Dez dias depois do 15 de Julho, António de Spínola decretou que Angola tinha direito à autodeterminação e à independência. Rosa Coutinho foi enviado como alto-comissário, substituindo o governador Silvino Silvério Marques. Rosa Coutinho, mal chegou a Luanda, priorizou o “saneamento e limpeza dos reaccionários”.

Jorge Pessoa, na altura com 24 anos, nacionalista desde a década de 1960, recorda que quem fez o levantamento de 15 de Julho foram grupos autónomos de patriotas e nacionalistas que se iam organizando “para fazer qualquer coisa” contra a situação, independentemente de qualquer filiação partidária. “Foi uma grande acção unitária de angolanos.”

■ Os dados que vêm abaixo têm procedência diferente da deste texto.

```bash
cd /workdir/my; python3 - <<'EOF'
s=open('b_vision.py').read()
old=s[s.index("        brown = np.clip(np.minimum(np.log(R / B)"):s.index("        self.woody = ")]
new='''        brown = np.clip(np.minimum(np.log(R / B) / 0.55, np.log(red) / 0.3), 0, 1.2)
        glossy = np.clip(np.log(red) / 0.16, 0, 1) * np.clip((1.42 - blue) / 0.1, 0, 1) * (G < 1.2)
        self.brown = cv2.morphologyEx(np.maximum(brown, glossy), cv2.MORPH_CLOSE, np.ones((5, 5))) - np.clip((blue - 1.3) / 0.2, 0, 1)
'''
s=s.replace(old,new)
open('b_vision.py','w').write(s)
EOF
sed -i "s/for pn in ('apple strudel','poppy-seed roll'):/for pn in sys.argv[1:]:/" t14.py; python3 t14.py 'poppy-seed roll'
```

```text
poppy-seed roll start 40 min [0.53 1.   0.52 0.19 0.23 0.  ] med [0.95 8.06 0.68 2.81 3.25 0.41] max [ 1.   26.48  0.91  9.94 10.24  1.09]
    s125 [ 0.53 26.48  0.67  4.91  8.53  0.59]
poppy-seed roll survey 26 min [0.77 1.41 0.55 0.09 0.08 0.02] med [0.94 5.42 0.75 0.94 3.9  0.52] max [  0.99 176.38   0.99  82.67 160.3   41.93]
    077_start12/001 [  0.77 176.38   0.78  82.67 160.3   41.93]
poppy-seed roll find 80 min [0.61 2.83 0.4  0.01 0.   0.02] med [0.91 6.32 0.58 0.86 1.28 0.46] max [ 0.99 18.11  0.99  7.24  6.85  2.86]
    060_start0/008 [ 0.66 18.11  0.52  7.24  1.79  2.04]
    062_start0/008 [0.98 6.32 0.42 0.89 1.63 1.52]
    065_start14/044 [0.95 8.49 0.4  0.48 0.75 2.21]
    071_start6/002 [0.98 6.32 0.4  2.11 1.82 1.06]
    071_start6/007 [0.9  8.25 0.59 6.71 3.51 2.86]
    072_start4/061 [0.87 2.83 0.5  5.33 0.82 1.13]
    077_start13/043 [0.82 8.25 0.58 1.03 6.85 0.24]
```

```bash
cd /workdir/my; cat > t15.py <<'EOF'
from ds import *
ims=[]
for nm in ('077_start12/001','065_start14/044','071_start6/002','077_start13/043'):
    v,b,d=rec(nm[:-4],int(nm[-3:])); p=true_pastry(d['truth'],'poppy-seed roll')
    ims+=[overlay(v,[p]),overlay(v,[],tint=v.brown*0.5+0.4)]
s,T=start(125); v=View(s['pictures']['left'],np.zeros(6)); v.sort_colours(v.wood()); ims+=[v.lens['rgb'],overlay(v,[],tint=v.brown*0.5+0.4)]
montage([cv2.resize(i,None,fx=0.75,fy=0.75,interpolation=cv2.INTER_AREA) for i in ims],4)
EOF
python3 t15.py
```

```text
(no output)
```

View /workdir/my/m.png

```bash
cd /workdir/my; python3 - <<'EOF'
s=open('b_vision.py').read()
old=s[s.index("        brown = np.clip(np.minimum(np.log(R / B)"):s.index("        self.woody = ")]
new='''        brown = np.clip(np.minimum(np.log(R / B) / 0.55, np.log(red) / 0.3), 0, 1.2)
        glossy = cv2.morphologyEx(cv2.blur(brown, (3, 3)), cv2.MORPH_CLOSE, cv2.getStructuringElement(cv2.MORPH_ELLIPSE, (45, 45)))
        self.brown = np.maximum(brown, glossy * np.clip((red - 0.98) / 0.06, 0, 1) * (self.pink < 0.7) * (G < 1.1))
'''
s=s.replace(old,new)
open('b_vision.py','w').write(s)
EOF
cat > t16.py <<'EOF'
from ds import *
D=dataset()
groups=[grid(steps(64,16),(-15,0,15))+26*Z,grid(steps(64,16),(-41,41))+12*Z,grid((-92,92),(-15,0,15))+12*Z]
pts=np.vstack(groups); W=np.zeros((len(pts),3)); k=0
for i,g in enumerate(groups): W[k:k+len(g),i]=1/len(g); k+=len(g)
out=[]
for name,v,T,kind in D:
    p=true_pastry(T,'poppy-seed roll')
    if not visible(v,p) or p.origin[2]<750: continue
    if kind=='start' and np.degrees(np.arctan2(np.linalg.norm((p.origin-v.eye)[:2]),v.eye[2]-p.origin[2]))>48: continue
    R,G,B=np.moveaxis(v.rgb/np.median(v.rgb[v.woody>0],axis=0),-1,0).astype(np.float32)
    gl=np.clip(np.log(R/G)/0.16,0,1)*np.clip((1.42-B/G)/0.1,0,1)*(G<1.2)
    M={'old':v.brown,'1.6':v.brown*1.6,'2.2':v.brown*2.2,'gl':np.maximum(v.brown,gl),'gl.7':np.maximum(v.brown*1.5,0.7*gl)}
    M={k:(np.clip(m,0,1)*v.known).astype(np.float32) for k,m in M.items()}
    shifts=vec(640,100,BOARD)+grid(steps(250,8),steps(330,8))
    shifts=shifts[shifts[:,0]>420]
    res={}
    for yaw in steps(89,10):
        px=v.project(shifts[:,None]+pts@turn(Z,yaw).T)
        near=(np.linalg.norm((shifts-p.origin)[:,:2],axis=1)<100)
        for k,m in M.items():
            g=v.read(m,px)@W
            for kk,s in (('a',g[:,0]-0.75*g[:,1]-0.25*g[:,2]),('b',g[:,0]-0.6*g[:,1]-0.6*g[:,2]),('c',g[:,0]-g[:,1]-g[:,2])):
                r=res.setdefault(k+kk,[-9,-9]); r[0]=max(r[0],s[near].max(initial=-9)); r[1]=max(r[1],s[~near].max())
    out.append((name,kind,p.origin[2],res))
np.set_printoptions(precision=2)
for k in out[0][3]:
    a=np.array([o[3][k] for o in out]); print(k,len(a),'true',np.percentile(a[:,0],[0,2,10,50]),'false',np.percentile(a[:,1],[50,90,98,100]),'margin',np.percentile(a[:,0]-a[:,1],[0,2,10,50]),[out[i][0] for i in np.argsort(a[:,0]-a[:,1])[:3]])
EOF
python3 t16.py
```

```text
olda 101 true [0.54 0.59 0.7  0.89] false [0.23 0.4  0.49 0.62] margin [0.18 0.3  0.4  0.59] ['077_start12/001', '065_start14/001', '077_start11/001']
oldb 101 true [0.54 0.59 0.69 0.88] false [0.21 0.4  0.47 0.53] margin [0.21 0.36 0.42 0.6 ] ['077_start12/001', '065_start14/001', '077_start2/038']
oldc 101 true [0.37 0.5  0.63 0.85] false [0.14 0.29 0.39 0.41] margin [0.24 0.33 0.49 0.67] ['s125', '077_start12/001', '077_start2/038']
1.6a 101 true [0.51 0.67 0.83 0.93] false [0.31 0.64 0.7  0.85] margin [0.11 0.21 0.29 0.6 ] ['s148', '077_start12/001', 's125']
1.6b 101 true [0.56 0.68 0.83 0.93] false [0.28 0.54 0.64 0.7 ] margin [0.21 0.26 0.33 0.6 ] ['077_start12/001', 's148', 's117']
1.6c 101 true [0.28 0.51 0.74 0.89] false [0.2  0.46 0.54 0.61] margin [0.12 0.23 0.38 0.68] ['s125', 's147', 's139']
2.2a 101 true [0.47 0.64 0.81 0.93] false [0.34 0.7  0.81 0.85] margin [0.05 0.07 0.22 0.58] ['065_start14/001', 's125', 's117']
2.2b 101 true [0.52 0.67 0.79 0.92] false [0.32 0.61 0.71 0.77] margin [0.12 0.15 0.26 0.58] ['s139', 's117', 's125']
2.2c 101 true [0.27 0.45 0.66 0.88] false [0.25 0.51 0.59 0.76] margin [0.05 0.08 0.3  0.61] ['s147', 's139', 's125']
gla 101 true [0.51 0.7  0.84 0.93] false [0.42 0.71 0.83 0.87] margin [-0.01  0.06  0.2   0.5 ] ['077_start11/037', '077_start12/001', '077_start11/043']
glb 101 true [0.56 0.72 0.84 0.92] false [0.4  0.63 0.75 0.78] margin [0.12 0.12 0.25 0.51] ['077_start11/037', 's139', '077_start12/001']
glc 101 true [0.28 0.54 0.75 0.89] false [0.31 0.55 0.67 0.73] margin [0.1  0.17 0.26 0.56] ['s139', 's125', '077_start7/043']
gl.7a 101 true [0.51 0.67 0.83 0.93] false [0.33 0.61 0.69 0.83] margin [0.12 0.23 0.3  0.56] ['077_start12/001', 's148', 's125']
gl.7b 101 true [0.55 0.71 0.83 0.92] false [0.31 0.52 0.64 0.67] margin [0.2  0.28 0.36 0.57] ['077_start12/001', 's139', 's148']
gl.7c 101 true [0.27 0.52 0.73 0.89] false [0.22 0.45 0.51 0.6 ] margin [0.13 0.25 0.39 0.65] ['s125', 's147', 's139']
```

Os militares angolanos do Exército português contavam-se por alguns milhares e não era fácil a sua mobilização, sobretudo por existir receio da hierarquia militar, mas a situação de crispação era tão grave e as matanças de africanos estavam a tornar-se tão frequentes que quando foi necessário dar resposta ela veio inequívoca, como uma só voz, e tudo se desenrolou muito rapidamente. No dia 14 de Julho a Liga Nacional Africana reúne-se de emergência e é redigido um panfleto, por Zeca Povinho, para aconselhar a população a não responder a qualquer provocação dos colonos reaccionários.

Horácio Cruz, reconhece Jorge Pessoa, foi sem dúvida o elemento mais dinâmico deste processo, no qual sobressaíram também José Soares e Sebastião Soares, irmãos de Nelito Soares, o alferes Américo Carvalho, único oficial no grupo de militares africanos, Anapaz, Chico Zé, César Barbosa da Silva, Vítor Salvaterra, Zeca Van-Dúnem, Betinho, Zé Mário, Fernando Dias dos Santos ‘Nandó’, entre outros”

O núcleo mais consciente deste grupo de militares angolanos do Exército português foi em parte responsável pela criação das FAPLA, no dia 1 de Agosto de 1974, com realce para o papel dinamizador e organizador de Horácio Cruz. Jorge Pessoa, por sua vez, viria a ser o criador da Polícia Militar das FAPLA e, com Hermínio Escórcio e Mário Torres, organizou a chegada da primeira delegação do MPLA ao aeroporto de Belas (hoje 4 de Fevereiro) vinda do exterior, chefiada por Lúcio Lara.

Jorge Pessoa disse ao Jornal de Angola ter sido inspirado na sua acção pelo exemplo dos seus camaradas naciona- listas militantes clandestinos do grupo de acção Kimangwa do MPLA, dos anos 1960, todos presos pela PIDE. Ele foi também, a pedido expresso de Lúcio Lara, o criador do primeiro grupo de 50 batedores motorizados da Polícia Militar das FAPLA ao Presidente Agostinho Neto, após a sua chegada a Luanda em 4 de Fevereiro de 1975.

Depois do 15 de Julho de 1974, os efectivos angolanos do Exército português começaram a participar nas patrulhas militares que defendiam as populações dos bairros africanos de Luanda contra as incursões armadas de grupos de colonos extremistas e grupos de autodefesa são criados, com a sua protecção, nos bairros africanos, sobretudo no Sambizanga.

O 15 de Julho foi uma data de viragem, na qual o efectivo angolano do Exército português foi ouvido como um grupo coeso e unido pelo comando português, mobilizou a população africana que viu nele a sua segurança e conseguiu o seu intento de participar activamente nas patrulhas. “A revolta do 15 de Julho provocou, definitivamente, a impossibilidade da continuação do colonialismo.

O projecto de uma federação, do general português Spínola, tornou-se impossível a partir desse momento. Foi a primeira vez que todos os quadrantes, instituições e pessoas se uniram com o mesmo propósito, a Independência Nacional de Angola”, conclui Jorge Pessoa.